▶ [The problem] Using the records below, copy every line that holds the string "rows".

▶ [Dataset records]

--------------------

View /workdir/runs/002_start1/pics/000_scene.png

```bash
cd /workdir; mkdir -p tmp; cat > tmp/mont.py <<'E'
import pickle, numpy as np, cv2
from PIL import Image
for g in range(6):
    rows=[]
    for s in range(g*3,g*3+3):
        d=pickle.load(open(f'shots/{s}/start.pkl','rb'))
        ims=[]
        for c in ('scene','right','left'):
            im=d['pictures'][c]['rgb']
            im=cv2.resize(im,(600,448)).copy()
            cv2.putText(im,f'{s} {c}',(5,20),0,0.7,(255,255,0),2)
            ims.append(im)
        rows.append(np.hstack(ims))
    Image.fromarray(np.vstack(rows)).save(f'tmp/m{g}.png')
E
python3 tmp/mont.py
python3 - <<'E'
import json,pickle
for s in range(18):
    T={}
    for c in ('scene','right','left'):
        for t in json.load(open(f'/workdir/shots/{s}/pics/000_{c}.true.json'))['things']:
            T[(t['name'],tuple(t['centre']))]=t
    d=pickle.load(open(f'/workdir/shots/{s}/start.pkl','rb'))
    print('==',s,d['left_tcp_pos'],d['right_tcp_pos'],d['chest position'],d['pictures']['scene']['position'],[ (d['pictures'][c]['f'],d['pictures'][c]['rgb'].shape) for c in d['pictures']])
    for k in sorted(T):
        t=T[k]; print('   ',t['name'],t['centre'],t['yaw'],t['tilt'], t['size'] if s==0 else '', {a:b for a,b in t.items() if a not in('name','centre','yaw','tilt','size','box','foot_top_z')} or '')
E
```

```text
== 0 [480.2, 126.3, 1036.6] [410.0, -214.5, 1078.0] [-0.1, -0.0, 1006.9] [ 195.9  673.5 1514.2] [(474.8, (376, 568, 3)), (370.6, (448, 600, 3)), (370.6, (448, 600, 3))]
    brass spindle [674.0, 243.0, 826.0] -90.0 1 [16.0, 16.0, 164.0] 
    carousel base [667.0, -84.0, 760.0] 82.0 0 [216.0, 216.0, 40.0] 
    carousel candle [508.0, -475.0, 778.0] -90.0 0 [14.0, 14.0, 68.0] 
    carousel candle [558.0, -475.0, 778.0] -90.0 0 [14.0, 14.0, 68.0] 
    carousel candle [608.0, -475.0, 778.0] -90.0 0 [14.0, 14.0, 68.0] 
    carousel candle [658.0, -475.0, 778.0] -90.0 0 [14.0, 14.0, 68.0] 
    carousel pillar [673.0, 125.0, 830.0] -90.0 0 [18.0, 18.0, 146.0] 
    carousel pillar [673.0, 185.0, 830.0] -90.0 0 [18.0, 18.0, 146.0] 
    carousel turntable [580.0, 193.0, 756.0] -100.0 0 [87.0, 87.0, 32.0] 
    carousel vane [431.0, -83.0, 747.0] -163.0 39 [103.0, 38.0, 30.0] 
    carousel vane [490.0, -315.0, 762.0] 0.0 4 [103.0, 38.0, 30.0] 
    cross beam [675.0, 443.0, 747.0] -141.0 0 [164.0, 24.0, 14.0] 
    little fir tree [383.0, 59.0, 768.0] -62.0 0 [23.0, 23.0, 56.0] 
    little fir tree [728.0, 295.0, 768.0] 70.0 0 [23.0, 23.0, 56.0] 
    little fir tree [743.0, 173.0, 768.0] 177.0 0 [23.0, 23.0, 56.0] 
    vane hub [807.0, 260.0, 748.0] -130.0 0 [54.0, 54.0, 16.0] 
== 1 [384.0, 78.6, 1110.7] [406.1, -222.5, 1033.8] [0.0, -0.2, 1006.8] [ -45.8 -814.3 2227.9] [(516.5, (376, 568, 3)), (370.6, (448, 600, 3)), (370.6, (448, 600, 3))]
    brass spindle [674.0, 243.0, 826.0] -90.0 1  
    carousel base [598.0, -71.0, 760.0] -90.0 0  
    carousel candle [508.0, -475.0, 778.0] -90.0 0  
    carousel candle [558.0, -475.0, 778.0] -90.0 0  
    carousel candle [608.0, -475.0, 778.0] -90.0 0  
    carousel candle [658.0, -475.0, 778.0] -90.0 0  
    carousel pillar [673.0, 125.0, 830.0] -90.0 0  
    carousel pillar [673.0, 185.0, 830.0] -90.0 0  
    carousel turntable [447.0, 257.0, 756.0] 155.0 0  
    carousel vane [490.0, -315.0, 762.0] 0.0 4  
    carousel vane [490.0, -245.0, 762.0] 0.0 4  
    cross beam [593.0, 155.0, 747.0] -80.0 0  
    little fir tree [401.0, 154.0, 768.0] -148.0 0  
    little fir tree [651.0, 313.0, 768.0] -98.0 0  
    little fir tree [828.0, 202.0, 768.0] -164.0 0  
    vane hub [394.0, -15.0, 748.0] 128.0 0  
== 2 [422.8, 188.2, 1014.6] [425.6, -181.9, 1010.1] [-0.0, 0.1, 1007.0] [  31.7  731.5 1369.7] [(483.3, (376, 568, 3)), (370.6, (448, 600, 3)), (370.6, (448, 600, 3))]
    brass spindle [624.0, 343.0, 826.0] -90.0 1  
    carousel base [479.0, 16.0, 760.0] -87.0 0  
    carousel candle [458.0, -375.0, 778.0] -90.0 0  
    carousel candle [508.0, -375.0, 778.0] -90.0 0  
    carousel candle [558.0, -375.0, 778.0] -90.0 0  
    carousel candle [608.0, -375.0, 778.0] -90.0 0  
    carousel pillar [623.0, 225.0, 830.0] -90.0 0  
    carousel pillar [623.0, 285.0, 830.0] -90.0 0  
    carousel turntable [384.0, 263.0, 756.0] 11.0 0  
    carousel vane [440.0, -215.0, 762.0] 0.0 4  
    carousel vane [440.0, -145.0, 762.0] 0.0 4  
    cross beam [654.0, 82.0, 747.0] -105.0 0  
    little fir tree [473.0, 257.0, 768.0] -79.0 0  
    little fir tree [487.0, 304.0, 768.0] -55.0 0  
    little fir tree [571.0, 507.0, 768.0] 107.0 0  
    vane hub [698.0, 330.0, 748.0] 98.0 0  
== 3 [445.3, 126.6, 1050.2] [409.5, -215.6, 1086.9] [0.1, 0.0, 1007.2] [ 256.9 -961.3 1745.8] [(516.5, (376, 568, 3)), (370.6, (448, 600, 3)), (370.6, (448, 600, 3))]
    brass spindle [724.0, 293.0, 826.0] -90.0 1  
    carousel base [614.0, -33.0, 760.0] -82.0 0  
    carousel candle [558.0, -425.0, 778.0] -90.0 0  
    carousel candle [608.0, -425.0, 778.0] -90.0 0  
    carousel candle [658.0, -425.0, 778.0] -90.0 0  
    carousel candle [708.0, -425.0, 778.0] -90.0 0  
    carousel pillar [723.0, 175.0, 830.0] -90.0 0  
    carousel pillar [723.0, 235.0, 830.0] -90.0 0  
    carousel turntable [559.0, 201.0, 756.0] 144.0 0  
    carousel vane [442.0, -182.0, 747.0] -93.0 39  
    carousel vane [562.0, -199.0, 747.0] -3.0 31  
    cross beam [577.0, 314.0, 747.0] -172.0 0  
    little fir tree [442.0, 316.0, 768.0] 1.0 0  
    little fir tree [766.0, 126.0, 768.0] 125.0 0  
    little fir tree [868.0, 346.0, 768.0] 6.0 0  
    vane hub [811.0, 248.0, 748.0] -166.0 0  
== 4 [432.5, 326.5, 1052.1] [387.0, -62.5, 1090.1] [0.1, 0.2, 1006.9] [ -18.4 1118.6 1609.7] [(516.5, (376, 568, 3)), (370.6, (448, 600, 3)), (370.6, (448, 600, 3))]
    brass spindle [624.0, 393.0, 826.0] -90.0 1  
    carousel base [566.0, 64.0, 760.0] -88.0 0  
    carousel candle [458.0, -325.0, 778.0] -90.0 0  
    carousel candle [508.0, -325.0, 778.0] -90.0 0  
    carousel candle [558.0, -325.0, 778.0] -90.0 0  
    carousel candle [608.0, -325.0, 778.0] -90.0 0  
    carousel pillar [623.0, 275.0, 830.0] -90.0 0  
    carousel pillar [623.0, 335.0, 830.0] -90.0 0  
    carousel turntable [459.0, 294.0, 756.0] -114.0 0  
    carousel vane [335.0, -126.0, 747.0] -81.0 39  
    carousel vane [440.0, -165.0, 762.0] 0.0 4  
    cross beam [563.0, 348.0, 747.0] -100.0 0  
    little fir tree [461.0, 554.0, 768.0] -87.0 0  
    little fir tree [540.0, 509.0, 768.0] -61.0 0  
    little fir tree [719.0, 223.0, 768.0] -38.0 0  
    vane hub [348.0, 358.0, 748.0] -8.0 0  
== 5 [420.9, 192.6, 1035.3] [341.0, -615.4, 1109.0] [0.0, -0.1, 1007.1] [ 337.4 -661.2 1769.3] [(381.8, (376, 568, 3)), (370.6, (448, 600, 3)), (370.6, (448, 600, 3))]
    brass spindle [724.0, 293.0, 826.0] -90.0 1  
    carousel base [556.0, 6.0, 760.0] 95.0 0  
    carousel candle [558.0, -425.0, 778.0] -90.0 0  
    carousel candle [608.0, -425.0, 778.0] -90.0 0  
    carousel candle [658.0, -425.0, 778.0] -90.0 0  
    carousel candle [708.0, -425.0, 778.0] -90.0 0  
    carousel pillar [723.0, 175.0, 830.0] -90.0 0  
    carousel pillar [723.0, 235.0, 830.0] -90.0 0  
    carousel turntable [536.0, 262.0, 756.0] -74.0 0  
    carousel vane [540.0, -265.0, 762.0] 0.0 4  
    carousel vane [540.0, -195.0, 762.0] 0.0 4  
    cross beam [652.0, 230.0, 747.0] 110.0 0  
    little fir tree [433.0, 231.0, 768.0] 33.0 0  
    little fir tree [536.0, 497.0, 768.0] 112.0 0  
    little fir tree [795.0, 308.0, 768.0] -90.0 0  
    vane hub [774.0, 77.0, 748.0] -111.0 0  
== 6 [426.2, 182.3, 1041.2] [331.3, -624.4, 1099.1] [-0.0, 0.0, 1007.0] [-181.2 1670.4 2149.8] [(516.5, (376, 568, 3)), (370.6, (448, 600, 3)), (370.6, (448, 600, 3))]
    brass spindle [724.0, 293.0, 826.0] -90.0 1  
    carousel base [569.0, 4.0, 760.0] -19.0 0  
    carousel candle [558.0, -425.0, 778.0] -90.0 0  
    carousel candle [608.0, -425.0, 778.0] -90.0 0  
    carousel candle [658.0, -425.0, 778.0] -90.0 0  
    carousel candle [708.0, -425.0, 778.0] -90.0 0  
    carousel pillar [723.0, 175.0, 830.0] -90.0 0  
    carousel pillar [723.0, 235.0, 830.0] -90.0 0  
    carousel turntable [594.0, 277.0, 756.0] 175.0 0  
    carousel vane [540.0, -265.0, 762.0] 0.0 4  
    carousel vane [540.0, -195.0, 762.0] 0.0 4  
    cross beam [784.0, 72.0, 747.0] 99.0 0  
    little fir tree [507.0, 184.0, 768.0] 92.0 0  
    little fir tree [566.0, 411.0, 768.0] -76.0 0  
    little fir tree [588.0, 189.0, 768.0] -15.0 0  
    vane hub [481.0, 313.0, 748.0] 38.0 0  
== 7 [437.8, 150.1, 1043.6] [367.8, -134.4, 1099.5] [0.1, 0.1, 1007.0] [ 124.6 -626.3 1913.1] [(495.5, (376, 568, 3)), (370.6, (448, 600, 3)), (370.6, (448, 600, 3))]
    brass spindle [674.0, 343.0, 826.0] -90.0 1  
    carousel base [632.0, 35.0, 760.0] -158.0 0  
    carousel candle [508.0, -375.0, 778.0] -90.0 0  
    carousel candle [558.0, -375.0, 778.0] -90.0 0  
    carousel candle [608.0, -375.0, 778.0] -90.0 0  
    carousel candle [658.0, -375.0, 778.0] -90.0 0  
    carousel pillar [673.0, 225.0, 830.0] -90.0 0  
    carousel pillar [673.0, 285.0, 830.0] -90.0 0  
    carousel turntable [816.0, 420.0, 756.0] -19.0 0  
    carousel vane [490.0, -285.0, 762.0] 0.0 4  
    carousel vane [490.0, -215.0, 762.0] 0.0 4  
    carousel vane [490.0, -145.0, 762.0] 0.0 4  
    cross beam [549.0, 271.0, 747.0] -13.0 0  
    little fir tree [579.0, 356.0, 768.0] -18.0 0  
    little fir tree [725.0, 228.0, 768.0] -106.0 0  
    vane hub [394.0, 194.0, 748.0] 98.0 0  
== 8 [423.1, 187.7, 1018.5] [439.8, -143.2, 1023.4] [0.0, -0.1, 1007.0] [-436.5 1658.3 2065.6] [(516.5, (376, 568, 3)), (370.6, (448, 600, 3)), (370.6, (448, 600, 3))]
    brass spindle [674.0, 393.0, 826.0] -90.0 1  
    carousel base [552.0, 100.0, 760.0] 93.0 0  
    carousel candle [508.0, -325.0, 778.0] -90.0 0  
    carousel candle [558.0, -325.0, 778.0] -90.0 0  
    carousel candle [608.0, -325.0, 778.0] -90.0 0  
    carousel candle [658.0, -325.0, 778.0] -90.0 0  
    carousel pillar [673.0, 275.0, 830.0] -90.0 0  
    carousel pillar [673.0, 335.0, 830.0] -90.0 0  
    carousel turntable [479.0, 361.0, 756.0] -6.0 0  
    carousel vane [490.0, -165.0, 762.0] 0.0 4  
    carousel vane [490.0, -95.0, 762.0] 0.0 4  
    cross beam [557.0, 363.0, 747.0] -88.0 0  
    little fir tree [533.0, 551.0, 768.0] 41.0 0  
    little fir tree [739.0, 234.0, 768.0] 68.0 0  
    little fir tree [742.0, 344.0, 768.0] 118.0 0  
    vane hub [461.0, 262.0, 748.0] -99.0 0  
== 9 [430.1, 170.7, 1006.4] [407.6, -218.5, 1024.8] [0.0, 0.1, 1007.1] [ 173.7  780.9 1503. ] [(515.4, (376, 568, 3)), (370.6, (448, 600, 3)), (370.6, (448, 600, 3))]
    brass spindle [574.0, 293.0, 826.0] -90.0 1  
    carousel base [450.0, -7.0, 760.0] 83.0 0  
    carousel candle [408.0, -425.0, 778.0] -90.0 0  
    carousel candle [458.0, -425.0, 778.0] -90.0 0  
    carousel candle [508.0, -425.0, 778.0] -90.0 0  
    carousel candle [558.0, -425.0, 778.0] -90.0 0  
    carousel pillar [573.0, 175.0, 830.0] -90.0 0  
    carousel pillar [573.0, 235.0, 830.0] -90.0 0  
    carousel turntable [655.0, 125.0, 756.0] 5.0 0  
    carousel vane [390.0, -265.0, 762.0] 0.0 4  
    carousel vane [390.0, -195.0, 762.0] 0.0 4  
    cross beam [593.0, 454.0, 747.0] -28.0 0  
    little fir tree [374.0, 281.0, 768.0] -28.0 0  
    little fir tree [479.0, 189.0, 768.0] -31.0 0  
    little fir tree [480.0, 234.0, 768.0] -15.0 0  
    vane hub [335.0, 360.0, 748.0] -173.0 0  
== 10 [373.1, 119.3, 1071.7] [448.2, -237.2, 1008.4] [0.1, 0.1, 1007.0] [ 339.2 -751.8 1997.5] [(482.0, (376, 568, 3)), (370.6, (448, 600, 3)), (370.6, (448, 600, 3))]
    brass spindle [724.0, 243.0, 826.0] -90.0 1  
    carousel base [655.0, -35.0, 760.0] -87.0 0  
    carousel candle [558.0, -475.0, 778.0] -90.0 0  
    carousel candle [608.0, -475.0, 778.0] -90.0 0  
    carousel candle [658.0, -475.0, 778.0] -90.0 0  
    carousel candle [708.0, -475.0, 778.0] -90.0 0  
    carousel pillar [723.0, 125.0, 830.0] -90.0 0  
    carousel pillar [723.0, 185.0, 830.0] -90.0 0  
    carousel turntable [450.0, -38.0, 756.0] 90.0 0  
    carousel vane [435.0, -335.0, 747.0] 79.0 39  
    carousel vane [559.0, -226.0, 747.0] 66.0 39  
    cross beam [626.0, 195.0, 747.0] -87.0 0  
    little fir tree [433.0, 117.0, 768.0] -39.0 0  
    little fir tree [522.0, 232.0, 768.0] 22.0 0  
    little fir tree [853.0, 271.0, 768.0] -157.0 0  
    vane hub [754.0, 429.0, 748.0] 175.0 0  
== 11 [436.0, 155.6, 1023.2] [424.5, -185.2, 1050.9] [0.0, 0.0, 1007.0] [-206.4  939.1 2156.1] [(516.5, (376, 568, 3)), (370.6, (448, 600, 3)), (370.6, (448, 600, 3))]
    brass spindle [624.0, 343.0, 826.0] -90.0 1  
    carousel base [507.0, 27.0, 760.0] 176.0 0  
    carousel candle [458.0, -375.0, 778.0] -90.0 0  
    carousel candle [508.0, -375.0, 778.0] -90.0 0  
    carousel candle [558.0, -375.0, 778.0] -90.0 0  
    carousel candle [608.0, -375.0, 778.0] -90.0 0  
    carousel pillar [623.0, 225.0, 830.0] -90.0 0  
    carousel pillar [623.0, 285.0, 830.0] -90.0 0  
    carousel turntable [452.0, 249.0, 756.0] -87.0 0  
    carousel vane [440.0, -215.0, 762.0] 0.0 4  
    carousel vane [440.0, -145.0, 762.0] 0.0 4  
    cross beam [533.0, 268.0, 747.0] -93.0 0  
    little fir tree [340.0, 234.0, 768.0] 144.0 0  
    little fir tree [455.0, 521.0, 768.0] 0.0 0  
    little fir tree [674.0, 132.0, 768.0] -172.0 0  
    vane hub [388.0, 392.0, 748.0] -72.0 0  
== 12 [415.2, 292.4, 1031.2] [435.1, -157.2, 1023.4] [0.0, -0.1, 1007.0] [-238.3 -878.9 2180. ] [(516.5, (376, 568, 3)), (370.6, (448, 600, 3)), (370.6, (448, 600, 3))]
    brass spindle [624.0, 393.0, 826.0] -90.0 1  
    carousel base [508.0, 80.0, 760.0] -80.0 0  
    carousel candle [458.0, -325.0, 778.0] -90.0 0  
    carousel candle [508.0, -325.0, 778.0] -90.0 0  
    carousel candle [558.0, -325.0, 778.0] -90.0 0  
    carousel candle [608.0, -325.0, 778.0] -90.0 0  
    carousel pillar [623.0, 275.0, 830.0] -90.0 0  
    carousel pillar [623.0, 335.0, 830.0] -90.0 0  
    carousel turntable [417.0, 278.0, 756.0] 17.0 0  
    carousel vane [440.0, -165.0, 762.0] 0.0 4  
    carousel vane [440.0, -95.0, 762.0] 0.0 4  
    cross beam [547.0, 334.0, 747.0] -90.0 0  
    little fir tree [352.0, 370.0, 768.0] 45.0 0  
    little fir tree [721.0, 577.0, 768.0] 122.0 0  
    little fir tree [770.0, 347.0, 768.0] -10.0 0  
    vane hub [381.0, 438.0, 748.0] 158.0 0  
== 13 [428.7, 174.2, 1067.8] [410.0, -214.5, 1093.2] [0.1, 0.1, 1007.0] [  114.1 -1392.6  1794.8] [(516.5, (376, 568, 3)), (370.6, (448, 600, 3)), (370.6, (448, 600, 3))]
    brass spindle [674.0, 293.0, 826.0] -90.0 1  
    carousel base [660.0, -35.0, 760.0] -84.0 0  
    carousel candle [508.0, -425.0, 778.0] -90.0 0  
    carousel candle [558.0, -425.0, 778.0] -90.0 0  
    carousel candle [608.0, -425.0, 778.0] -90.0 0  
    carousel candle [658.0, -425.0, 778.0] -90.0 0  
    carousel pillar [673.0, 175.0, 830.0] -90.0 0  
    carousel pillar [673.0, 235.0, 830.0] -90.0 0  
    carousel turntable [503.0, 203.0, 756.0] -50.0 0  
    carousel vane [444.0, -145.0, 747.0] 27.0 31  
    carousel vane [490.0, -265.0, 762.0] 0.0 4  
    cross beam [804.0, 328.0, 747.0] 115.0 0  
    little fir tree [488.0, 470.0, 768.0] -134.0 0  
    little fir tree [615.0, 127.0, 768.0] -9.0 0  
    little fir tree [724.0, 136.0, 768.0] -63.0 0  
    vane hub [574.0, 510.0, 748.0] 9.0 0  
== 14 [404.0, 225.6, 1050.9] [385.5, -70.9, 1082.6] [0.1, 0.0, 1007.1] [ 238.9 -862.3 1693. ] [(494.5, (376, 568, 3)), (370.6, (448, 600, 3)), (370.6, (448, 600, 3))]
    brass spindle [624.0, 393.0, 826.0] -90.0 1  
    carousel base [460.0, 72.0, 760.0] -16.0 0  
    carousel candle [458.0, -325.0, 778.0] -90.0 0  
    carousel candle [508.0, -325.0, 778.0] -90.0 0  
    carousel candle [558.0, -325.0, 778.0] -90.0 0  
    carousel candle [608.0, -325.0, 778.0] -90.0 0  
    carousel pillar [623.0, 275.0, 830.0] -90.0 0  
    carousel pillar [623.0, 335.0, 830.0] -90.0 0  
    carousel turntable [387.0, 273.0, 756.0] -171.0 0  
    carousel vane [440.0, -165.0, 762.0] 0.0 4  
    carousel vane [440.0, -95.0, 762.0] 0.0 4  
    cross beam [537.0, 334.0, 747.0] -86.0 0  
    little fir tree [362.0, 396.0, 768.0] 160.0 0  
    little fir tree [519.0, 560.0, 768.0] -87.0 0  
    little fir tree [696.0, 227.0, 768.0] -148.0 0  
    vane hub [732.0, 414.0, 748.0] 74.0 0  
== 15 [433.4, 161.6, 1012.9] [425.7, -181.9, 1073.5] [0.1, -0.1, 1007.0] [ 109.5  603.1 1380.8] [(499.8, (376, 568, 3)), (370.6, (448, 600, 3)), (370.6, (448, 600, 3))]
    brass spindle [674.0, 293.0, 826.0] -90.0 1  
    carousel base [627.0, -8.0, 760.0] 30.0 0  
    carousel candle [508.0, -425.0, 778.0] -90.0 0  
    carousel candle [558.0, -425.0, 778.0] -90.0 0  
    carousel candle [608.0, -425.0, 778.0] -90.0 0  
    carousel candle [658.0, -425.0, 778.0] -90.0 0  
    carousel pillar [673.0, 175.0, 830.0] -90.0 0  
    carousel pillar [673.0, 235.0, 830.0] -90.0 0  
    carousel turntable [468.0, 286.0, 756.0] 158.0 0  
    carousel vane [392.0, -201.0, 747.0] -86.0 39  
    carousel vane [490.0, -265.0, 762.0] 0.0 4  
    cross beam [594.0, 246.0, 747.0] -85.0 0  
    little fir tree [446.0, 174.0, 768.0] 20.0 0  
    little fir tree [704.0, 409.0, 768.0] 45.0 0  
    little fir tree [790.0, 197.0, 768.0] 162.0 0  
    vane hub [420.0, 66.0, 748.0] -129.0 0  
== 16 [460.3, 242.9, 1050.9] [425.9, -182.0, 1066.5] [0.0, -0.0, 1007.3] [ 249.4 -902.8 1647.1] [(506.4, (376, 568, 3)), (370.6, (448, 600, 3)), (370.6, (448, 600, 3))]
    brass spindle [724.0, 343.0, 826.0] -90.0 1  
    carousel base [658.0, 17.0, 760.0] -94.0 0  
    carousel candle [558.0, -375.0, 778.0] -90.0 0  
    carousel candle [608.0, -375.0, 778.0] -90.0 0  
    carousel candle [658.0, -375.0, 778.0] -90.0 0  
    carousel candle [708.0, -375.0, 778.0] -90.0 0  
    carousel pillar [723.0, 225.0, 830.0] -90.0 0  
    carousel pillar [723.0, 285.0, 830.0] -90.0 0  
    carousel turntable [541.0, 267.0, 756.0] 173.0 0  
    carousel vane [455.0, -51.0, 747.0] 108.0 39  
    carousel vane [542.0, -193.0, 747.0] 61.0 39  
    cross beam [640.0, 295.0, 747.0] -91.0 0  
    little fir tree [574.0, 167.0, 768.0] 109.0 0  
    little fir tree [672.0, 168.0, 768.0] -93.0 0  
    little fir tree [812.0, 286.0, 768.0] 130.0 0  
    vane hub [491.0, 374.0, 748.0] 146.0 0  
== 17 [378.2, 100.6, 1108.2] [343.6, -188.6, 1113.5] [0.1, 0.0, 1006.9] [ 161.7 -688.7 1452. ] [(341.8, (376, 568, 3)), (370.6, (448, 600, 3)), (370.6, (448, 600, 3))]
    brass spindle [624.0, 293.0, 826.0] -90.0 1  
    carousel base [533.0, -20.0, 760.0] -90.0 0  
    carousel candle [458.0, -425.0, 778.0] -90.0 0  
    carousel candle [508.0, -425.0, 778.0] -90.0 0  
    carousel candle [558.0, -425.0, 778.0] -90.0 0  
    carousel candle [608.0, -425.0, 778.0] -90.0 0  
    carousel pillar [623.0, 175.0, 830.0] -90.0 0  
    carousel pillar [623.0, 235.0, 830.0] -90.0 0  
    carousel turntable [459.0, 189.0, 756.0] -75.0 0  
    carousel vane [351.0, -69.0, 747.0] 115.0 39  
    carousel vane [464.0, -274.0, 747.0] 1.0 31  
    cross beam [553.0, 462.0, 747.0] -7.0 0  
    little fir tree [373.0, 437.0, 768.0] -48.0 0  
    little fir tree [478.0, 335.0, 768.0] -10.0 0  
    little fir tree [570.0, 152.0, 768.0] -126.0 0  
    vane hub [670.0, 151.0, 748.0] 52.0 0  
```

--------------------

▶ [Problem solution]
    rows=[]
        rows.append(np.hstack(ims))
    Image.fromarray(np.vstack(rows)).save(f'tmp/m{g}.png')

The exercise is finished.